E não é que as versões live action de animações clássicas da Disney têm valido a pena? Muita gente – entre as quais este locutor – foi meio de má vontade dar uma chance a Cinderela (2015), que acabei colocando em minha lista de melhores filmes daquele ano. Mogli: O Menino Lobo (2016) foi ainda mais celebrado (não por mim, que ainda prefiro Cinderela, mas gosto muito, anyway), e uma nova fórmula mágica parece ter sido descoberta pelo estúdio.

Como nos filmes da Marvel, que apesar do imenso sucesso parecem ter se convertido numa linha de montagem, sem espaço para surpresas, as sementes de um possível engessamento na receita da Disney começam a aparecer em A Bela e a Fera, luxuoso remake da animação antológica de 1991 – a primeira da história a concorrer ao Oscar como Melhor Filme, em igualdade de condições com seus rivais de carne e osso. Se, ainda assim, a obra não deixa de ser um triunfo, é graças ao espetáculo visual comandado pelo diretor Bill Condon, dos últimos – e melhores – capítulos da saga Crepúsculo.

Você já conhece a história: independente, altiva e espevitada, Bela (vivida por Emma Watson, a Hermione Granger da série Harry Potter) vai parar contra a vontade no castelo de um príncipe não-encantado – o seu oposto seria mais exato: antes belo, impiedoso e frívolo, ele foi transformado por uma feiticeira numa criatura monstruosa, passando a viver amargurado em seu castelo à espera da única coisa capaz de torná-lo humano outra vez: o amor verdadeiro. Uma premissa quase primal dos contos de fadas, A Bela e a Fera ainda assim segue sendo revisitado, porque evoca questões mais profundas e insondáveis da sexualidade humana e das noções de gênero, encarnadas na grandalhona, peluda e agressiva Fera (uma espécie de ultra-homem) e na pequenina, pálida e delicada Bela – um ideal atávico, mas persistente, de mulher.

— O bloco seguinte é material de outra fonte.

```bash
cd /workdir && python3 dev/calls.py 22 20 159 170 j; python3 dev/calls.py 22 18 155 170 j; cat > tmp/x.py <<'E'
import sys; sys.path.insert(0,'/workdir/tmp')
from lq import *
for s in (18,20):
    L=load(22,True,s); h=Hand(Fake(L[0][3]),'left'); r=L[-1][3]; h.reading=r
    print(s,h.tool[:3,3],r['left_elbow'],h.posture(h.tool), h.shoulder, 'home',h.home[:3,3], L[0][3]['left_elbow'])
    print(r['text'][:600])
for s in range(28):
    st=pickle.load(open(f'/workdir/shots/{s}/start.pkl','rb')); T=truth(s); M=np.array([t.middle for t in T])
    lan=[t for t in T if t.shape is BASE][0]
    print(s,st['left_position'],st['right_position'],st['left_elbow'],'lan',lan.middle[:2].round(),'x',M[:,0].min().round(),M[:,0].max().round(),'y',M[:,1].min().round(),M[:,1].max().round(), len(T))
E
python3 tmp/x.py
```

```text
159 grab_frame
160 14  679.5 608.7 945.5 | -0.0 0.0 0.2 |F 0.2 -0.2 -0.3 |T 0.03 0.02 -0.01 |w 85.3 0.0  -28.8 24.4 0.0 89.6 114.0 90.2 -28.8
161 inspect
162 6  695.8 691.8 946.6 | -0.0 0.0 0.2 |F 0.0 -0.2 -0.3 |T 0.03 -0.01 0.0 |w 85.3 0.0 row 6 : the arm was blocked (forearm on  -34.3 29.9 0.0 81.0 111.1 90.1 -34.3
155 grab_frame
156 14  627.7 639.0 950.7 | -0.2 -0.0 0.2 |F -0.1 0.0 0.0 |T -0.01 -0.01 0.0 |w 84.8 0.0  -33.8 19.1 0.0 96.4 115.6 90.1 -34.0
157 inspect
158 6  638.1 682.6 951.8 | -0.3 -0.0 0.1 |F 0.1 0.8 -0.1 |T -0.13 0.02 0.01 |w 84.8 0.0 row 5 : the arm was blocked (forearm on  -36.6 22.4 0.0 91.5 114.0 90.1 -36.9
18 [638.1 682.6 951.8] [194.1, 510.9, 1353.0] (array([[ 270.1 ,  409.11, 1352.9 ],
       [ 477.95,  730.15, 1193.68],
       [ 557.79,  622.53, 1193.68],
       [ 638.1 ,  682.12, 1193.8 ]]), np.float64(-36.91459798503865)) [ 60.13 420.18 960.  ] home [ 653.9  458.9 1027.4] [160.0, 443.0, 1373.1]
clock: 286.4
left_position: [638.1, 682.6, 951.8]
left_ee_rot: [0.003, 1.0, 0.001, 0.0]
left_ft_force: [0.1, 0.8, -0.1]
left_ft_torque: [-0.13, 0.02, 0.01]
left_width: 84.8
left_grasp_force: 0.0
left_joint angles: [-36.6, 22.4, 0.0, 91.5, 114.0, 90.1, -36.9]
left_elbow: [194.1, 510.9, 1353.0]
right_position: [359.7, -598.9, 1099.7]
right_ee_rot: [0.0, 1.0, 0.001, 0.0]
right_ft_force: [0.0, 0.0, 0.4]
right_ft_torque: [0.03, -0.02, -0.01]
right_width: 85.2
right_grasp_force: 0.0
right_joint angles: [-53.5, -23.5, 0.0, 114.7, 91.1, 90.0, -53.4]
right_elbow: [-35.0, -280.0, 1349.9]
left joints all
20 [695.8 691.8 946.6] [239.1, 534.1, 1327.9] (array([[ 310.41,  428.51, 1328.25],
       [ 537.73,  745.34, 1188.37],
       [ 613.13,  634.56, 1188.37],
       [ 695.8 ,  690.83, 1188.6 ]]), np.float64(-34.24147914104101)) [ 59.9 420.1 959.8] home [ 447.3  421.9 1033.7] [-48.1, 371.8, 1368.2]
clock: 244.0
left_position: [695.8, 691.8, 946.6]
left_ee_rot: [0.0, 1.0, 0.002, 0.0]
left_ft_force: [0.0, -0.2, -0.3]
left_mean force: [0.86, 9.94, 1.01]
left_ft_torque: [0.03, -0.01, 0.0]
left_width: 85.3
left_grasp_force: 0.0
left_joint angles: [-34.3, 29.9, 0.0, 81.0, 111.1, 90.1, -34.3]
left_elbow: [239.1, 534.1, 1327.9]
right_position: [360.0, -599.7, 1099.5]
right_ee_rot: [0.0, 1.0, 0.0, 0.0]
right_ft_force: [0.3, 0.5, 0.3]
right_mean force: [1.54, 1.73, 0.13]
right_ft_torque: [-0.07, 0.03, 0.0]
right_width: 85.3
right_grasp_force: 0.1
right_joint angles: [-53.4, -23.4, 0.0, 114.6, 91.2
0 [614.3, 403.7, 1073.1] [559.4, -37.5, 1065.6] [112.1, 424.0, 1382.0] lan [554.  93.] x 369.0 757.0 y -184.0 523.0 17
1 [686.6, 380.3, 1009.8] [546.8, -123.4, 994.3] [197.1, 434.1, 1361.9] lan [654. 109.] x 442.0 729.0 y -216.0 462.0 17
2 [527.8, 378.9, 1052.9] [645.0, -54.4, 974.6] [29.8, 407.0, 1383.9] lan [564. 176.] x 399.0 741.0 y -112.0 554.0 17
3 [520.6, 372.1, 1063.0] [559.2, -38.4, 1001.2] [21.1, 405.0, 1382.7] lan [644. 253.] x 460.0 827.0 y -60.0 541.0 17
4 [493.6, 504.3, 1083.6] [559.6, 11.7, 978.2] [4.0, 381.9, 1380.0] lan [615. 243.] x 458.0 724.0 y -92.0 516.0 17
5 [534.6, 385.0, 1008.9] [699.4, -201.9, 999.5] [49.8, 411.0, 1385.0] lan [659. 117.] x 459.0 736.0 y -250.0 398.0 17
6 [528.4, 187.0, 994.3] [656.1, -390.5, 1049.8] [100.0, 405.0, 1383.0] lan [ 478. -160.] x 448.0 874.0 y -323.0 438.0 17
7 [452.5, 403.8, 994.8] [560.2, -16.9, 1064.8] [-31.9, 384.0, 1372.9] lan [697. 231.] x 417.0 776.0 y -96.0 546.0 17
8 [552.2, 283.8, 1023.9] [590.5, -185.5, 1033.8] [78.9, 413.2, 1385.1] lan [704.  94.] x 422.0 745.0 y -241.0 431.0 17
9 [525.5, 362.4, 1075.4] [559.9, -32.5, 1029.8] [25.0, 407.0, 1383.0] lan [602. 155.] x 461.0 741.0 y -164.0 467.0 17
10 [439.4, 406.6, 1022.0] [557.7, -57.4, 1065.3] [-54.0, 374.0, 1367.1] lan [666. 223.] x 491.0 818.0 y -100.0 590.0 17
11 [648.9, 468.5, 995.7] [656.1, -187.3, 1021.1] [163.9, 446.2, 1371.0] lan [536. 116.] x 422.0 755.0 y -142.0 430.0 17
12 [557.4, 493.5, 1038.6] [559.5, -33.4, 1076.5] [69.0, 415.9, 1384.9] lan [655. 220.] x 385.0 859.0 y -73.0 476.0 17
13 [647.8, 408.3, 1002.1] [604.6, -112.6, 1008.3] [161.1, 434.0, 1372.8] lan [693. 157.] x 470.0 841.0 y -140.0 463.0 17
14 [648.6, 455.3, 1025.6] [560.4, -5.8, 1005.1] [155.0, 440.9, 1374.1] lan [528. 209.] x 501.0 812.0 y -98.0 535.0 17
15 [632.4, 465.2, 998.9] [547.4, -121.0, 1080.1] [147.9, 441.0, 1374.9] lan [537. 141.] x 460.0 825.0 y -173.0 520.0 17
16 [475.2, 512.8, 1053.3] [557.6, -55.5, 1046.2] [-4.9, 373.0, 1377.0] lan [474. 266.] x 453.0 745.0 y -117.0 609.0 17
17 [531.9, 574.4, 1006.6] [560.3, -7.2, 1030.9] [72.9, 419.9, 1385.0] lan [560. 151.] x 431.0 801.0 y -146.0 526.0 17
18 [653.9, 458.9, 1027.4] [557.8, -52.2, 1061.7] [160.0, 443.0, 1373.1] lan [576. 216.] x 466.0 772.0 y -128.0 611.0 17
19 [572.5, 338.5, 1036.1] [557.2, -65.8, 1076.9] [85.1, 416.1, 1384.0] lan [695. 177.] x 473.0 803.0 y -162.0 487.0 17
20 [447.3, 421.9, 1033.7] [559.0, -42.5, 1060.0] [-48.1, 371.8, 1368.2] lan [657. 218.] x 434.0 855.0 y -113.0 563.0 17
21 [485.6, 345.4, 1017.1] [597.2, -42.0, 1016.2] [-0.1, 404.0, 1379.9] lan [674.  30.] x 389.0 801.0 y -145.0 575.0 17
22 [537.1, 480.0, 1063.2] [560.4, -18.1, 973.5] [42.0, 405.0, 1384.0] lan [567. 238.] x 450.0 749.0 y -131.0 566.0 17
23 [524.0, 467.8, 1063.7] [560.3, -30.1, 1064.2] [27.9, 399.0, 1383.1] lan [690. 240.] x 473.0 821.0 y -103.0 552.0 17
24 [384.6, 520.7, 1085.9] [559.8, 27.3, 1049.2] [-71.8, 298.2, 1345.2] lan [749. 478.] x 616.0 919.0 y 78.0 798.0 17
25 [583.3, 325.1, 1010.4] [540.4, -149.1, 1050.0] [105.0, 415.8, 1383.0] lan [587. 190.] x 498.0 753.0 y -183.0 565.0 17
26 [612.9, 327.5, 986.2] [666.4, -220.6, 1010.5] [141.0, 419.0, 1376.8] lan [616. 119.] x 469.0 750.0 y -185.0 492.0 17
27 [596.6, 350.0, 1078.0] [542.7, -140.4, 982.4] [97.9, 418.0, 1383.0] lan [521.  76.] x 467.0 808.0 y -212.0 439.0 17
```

Um subtexto, por sinal, que a Disney sublinha de forma mais incisiva nesse filme do que na animação asséptica de 1991: a sequência inicial, que apresenta o príncipe antes da maldição, é de uma sensualidade surpreendente para os padrões do estúdio, e as duas principais figuras masculinas da história, a Fera (Dan Stevens, da série Downton Abbey) e o ardiloso capitão Gaston (Luke Evans, da trilogia O Hobbit), são machões profundamente frustrados e inseguros. Este último, aliás, é cobiçado pelo primeiro personagem explicitamente gay a aparecer num conto de fadas do estúdio: LeFou, vivido por Josh Gad (de Amor e Outras Drogas – ele também fez a voz do boneco de neve Olaf em Frozen: Uma Aventura Congelante). E não, o Ken enrustido de Toy Story 3 não conta.

Claro que esse é apenas um tempero a mais, esparsamente acrescentado ao grande banquete que é o visual do filme: a direção de arte luxuriante, com seu conjunto fabuloso de figurinos e móveis de época e um castelo fascinante, é a grande força da produção, atraindo o olhar mesmo quando a trama apenas requenta elementos da animação de 91 – o que, infelizmente, acontece com frequência. Diferentemente de Cinderela ou Mogli, que ganharam uma “cara” distinta na versão filmada, A Bela e a Fera se apoia demais em ideias consagradas de seu predecessor, desde o visual da Fera à famosa cena da dança. E, pior ainda, o filme também sofre do mesmo complexo de épico que tornou Piratas do Caribe e as produções baseadas em personagens da DC tão tediosos: a busca incessante por cenas grandiosas, que quase derrubam o filme em seu ato final. A invasão do castelo e o embate entre Fera e Gaston são talvez os piores exemplos.

Felizmente, Condon pôde contar com um elenco transbordante de talento e carisma, a ponto de se dar ao luxo de usar praticamente só as vozes de gente como Ian McKellen (o Gandalf da série O Senhor dos Anéis), Ewan McGregor (O Sonho de Cassandra), Emma Thompson (Mais Estranho que a Ficção), Stanley Tucci (Um Olhar do Paraíso) e a grande cantora Audra McDonald. Kevin Kline (A Última Noite) faz um adorável retorno como o pai de Bela, Maurice. Evans, por sua vez, exagera no tom farsesco como Gaston, mas Gad rouba a cena completamente durante as rápidas aparições de LeFou. Emma Watson, como Bela, é aquilo que eu já esperava da atriz: eficiente e carismática, carregando sem esforço o peso de ser protagonista, mas não particularmente inspirada. Já Dan Stevens, como a Fera, é uma revelação: debaixo da pesada maquiagem, dos retoques digitais e da voz alterada, está um intérprete com um domínio sutil dos diferentes tons, além do uso evocativo do olhar, que consegue comover como o monstro fragilizado e ressentido.

Combinado aos números musicais esfuziantes, com belas canções e homenagens a clássicos do gênero, como A Noviça Rebelde e os filmes de Buster Keaton, A Bela e a Fera consegue ser principalmente, e antes de tudo, um prazer de se assistir. Espero que a Disney continue a investir nessa qualidade, em vez de buscar sempre o maior e o mais impressionante, como parece ser a norma nos blockbusters hollywoodianos. Os desenhos homenageados agradecem.